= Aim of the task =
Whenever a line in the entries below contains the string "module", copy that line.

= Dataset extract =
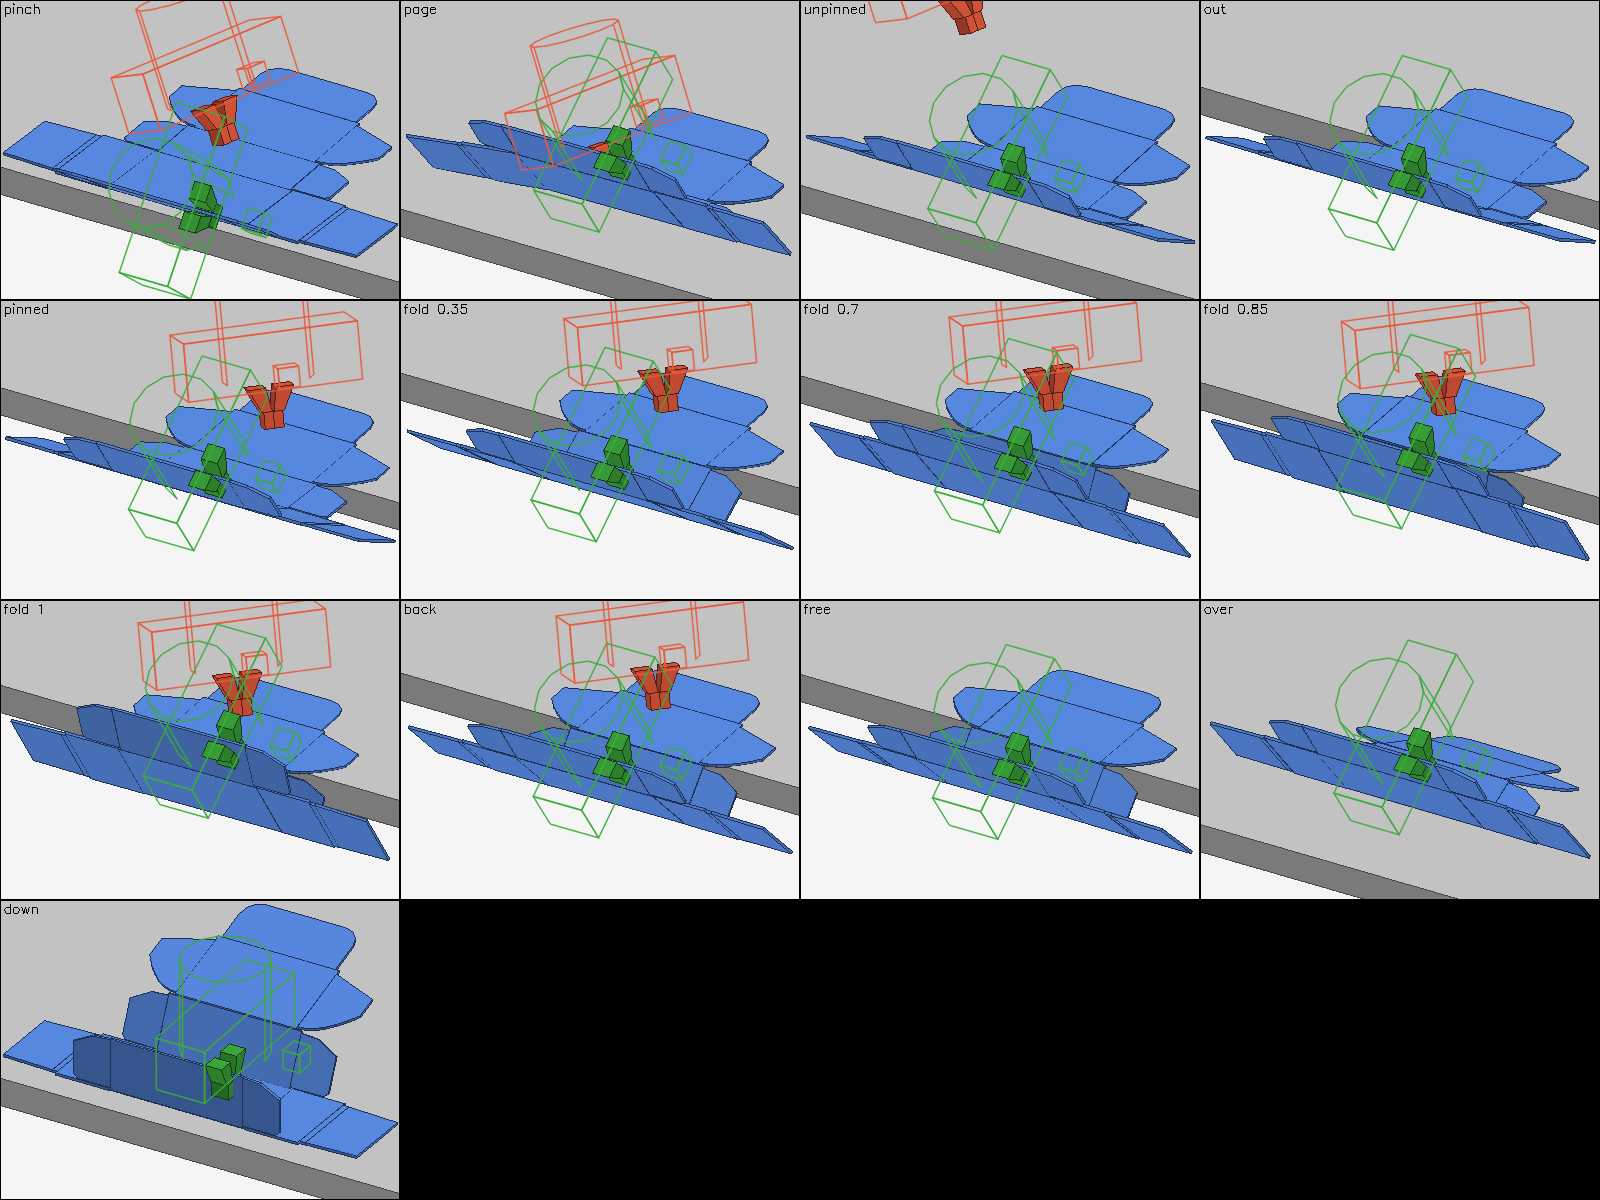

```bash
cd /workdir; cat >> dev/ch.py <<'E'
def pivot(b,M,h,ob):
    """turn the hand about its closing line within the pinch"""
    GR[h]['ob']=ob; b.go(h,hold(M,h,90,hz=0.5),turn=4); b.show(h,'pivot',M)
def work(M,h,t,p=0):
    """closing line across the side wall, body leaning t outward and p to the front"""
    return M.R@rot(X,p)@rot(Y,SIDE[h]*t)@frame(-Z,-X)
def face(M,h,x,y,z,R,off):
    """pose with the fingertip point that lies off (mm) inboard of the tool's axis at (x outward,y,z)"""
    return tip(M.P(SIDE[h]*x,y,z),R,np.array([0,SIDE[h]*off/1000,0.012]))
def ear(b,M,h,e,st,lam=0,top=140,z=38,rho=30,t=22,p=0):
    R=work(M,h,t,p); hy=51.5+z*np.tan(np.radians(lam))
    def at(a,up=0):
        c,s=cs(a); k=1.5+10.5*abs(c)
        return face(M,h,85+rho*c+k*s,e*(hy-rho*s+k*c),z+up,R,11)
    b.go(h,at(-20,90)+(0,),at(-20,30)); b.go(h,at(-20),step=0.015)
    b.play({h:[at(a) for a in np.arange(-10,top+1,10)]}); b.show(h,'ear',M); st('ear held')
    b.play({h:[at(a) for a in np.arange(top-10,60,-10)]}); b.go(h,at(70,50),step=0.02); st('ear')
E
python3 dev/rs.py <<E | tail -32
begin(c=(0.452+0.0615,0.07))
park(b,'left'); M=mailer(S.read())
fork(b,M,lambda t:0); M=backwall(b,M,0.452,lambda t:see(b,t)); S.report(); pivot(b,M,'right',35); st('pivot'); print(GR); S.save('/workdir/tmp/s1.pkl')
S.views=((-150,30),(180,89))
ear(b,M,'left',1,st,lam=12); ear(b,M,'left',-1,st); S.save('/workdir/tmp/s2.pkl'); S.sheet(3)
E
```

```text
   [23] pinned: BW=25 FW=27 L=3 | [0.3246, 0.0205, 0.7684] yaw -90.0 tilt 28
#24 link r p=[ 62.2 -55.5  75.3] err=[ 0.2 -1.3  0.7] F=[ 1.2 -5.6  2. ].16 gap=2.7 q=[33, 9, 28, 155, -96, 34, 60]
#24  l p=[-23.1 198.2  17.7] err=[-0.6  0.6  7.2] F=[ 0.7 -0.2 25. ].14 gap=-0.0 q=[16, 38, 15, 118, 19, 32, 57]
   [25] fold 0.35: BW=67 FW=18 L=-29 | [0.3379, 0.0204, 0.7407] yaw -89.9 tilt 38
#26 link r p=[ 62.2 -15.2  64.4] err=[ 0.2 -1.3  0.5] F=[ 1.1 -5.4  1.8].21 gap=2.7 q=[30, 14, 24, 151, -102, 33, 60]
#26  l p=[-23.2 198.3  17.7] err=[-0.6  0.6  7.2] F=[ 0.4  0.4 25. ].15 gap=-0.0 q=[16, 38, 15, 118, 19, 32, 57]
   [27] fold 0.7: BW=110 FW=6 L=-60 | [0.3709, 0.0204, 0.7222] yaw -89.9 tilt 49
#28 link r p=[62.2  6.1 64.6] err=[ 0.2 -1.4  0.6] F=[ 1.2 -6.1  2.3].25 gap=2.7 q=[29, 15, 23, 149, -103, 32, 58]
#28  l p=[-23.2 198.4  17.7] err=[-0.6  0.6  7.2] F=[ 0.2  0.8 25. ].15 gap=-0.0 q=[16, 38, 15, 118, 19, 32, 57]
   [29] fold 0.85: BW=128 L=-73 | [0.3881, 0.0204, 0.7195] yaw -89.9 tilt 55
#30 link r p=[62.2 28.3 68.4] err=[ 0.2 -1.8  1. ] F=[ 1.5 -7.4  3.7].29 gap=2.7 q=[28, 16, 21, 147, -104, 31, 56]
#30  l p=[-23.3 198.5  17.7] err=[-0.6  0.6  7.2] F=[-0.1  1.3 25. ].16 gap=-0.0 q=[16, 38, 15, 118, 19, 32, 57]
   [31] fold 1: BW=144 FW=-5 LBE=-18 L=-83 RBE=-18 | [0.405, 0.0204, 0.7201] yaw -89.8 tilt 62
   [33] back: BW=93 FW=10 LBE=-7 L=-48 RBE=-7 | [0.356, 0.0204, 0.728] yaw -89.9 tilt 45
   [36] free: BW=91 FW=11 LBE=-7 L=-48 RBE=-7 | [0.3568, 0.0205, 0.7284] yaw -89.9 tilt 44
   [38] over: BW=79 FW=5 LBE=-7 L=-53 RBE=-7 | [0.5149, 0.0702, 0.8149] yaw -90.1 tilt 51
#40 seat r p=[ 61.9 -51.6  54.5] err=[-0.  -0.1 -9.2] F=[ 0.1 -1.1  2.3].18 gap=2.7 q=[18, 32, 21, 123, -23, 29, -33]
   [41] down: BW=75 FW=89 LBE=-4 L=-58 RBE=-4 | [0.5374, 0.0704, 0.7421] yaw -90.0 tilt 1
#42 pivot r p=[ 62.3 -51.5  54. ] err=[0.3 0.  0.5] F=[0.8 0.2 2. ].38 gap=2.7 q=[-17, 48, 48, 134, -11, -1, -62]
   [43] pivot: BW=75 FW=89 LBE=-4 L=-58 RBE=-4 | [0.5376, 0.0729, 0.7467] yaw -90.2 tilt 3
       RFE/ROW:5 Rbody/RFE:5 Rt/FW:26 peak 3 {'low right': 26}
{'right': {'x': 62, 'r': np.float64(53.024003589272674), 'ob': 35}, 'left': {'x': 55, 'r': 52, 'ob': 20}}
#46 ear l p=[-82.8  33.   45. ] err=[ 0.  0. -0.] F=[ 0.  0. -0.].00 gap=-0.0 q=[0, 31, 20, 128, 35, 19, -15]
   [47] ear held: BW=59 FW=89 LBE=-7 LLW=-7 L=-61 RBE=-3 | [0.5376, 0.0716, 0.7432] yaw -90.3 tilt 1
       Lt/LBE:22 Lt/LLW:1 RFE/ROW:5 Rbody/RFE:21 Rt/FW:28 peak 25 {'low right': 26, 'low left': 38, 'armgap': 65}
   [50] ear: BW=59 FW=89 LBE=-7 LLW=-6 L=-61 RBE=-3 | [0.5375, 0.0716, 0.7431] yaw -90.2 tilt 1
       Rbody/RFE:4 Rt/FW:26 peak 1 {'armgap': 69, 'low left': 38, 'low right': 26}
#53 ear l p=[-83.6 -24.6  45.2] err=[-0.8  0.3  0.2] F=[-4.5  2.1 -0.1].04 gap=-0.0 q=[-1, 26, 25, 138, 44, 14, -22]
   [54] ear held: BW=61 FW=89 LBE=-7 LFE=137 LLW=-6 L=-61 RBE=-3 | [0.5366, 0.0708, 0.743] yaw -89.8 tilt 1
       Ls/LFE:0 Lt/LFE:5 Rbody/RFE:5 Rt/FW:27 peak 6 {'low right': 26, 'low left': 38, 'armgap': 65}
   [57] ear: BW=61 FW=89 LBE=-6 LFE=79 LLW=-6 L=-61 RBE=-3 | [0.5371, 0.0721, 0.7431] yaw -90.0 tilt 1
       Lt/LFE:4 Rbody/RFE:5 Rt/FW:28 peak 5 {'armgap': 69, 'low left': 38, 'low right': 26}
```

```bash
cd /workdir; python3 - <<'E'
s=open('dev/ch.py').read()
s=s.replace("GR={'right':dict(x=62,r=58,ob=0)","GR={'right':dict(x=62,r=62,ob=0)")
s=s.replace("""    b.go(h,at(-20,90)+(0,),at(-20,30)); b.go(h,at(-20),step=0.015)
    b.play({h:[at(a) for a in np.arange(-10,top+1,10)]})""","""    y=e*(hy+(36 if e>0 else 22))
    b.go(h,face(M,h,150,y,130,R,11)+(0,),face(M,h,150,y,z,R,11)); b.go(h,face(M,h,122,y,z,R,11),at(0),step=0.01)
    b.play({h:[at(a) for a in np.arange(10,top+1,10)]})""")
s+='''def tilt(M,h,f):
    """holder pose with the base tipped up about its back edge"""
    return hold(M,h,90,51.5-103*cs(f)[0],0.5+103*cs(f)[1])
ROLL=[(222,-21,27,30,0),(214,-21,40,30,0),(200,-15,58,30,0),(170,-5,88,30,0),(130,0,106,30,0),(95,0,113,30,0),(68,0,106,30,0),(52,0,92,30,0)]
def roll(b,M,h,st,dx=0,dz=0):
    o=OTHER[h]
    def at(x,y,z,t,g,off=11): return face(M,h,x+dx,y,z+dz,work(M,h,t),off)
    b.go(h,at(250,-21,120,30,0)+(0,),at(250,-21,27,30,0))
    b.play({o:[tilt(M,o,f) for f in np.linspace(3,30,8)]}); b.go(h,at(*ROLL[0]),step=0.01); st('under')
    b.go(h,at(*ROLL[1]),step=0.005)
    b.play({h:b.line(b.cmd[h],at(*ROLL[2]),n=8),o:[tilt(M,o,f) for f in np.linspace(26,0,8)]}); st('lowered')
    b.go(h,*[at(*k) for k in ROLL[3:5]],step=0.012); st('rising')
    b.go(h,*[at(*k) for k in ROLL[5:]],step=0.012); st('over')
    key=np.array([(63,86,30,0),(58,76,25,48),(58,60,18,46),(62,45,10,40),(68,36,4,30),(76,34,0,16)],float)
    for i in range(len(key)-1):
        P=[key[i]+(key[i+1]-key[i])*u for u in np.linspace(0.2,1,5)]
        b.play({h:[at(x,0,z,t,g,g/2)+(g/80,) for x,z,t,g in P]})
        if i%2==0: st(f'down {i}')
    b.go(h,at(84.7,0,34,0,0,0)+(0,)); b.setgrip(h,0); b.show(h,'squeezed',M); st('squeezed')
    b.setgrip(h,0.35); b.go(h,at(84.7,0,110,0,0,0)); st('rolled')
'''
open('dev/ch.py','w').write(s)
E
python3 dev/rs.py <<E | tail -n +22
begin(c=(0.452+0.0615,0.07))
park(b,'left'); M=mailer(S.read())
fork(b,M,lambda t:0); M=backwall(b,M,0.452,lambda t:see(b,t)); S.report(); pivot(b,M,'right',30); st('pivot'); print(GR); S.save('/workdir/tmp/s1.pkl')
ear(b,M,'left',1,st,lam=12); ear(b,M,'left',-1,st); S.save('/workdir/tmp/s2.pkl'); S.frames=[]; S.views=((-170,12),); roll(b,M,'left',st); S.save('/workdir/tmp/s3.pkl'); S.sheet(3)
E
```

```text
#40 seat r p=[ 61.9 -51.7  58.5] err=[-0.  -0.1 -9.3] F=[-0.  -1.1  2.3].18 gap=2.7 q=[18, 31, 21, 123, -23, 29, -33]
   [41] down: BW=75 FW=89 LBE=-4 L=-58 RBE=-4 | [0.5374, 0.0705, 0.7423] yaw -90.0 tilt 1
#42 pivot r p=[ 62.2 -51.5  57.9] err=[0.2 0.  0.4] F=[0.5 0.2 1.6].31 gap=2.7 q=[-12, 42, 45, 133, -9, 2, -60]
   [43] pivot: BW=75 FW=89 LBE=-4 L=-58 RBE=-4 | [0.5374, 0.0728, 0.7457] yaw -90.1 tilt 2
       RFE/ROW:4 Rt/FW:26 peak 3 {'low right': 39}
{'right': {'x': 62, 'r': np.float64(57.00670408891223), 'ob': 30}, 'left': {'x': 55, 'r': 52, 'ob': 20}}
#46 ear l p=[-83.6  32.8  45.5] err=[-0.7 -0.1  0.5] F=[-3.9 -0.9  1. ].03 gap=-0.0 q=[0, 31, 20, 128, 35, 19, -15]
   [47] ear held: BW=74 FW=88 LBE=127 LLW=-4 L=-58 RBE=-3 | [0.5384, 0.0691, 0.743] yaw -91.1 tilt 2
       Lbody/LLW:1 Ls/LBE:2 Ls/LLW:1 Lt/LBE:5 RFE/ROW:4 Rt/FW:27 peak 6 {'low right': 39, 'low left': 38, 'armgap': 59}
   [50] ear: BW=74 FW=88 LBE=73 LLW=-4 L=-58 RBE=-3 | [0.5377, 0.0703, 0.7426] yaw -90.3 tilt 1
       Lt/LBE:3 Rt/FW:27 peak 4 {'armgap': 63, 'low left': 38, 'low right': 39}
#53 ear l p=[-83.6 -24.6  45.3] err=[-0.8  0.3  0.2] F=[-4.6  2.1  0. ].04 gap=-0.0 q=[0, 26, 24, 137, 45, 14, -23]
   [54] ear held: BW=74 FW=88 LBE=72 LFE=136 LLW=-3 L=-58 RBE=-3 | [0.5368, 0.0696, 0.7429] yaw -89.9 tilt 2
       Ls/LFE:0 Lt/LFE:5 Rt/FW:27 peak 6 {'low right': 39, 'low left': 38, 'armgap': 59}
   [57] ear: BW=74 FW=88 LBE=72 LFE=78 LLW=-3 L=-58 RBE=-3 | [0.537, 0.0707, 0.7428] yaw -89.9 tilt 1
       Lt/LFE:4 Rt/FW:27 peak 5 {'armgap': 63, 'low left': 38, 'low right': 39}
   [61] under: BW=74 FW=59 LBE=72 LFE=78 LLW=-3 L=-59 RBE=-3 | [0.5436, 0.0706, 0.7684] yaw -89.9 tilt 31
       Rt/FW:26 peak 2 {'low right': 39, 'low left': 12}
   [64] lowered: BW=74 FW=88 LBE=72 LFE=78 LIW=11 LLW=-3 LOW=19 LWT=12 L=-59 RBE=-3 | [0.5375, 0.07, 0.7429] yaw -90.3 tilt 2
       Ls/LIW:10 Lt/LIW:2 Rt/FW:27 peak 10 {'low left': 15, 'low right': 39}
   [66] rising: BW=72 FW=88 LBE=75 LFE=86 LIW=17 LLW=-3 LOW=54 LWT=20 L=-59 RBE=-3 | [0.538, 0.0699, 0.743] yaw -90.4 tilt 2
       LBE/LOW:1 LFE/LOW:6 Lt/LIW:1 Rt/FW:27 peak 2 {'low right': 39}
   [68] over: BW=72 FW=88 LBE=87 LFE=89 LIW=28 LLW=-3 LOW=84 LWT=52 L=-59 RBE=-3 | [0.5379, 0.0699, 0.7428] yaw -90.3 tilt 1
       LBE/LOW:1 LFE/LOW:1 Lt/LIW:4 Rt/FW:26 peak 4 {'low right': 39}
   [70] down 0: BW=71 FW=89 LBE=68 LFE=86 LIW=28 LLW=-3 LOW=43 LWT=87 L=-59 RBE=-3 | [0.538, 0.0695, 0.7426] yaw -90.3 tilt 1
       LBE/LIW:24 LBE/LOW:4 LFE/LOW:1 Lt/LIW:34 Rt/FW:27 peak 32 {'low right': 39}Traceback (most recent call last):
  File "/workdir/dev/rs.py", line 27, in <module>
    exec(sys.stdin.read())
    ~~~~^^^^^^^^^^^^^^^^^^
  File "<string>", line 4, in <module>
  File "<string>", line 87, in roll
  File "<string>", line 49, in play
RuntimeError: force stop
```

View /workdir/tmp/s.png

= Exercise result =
  File "/workdir/dev/rs.py", line 27, in <module>
  File "<string>", line 4, in <module>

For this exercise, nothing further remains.